Look My Way was a 1976 studio album by Rosemary Clooney. The songs include a number of country tracks, and a remake of her early hit "Half as Much".

Look My Way marked Clooney's first solo work since 1964's Thanks for Nothing. In the late 1960s, Clooney suffered a nervous breakdown, and halted her performing and recording career for several years.
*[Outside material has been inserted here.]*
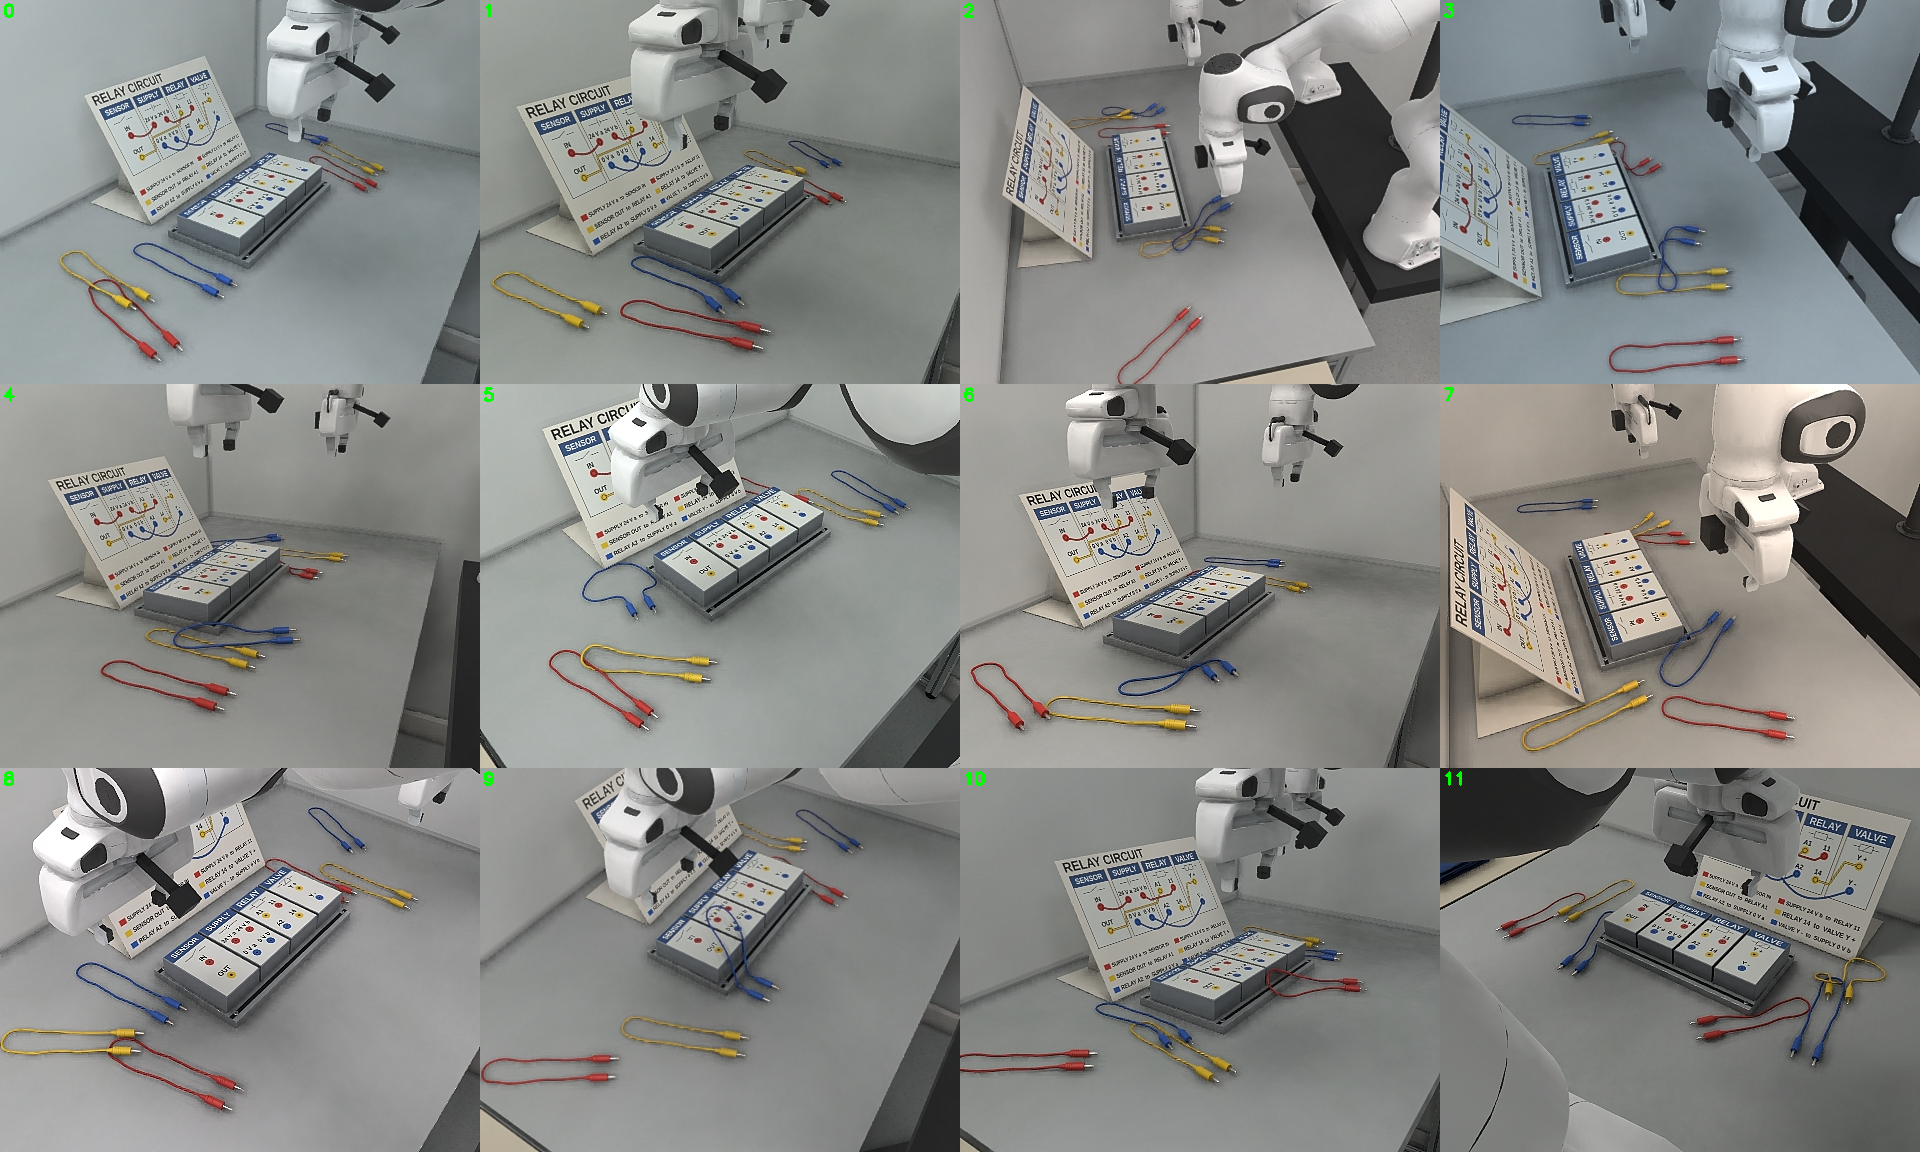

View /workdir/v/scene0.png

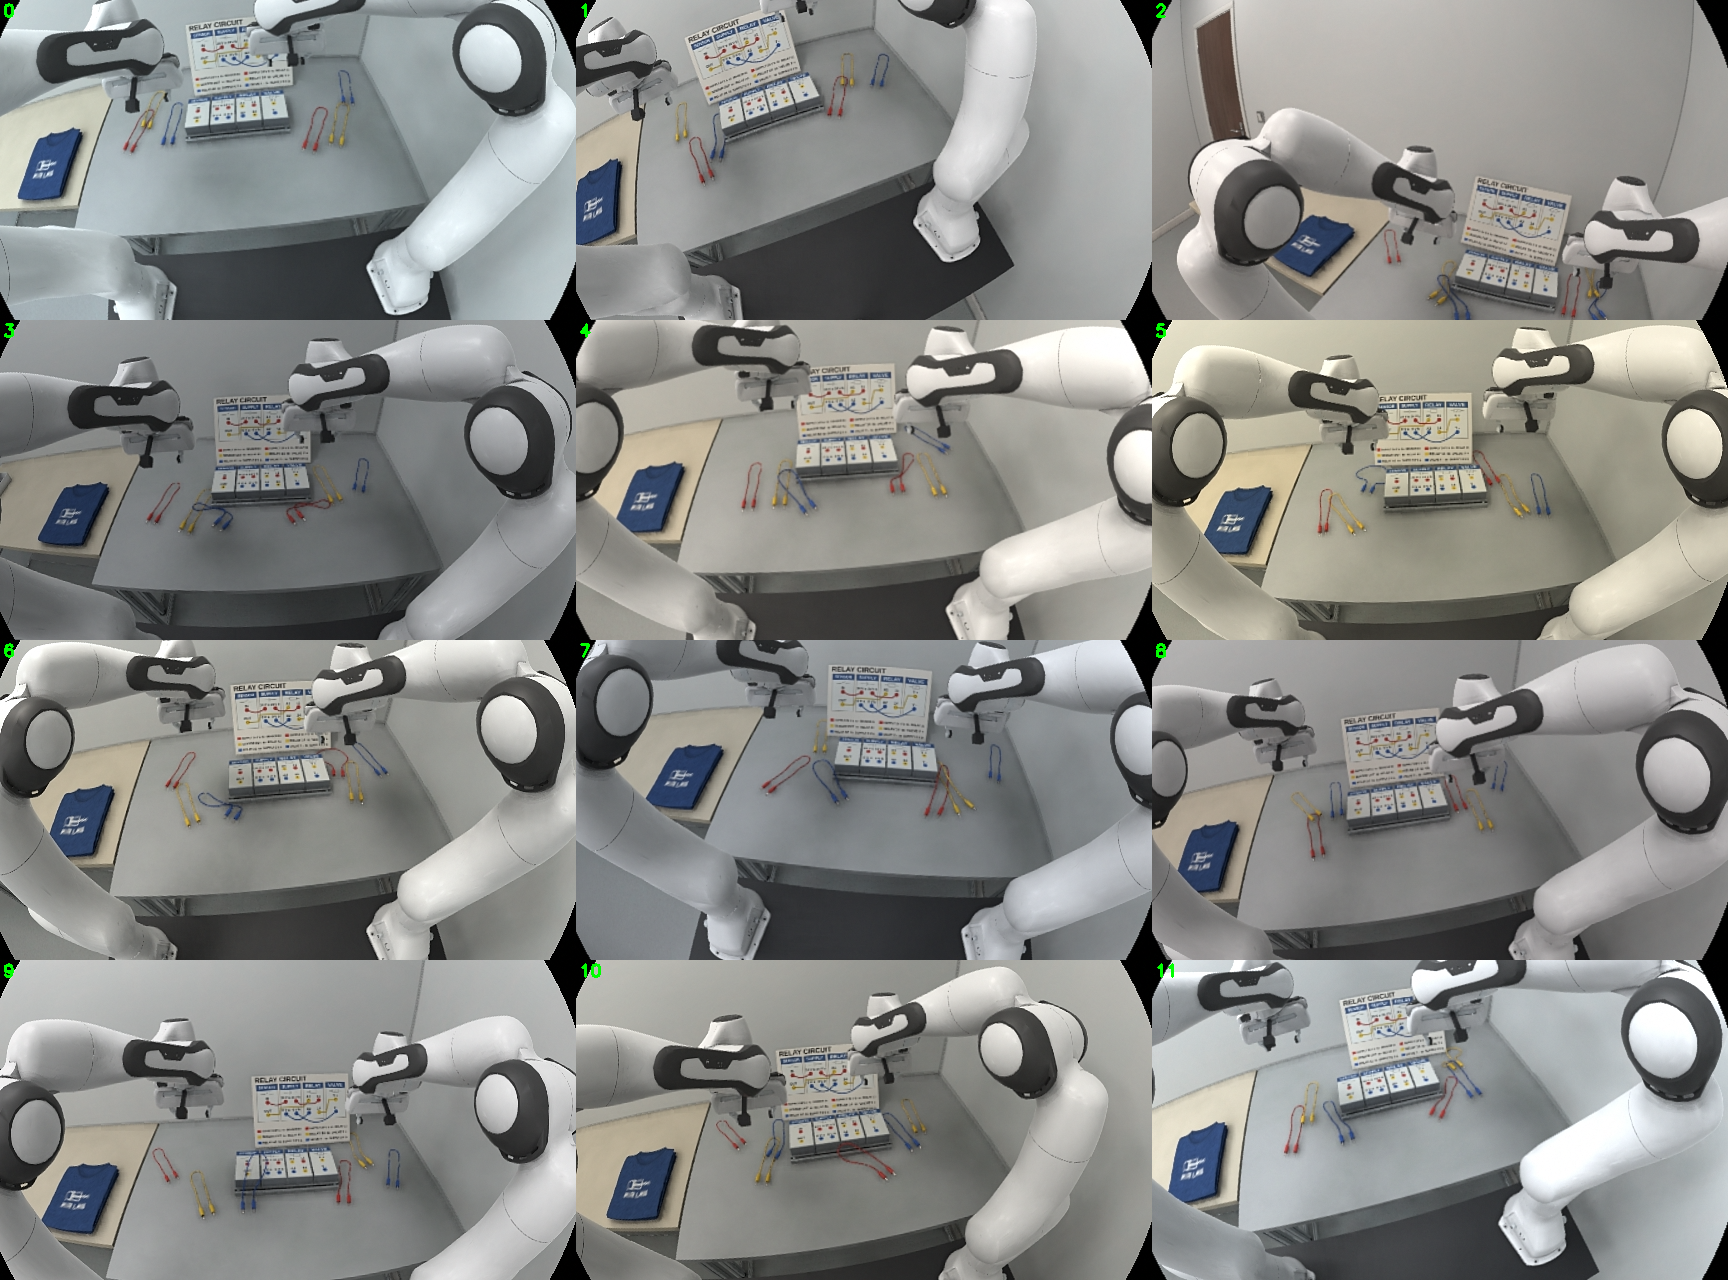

Her return to recording in 1976 marked the beginning of her music career comeback, which would last until her death in 2002.

==Track listing==
1. "Half as Much" (Curley Williams)
2. "Roses in the Garden" (Bill Mumy, Paul Gordon)
3. "When Will I Be Loved?" (Phil Everly)
4. "Storms Never Last" (Jessi Colter)
5. "Look My Way" (Julia Marsh, K.E. Marsh)
6. "'Twas a Sunny Day" (Paul Simon)
7. "There I've Said It" (Margo Smith)
8. "I'm Not Lisa" (Jessi Colter)
9. "Don't the Good Times (Make It All Worth While)" (Charlie Williams, Fred Koller)
10. "Singing the Blues" (Melvin Endsley)
11. "When You Got Love" (Don Gibson)
12. "The Very Thought of Losing You" (Don Gibson)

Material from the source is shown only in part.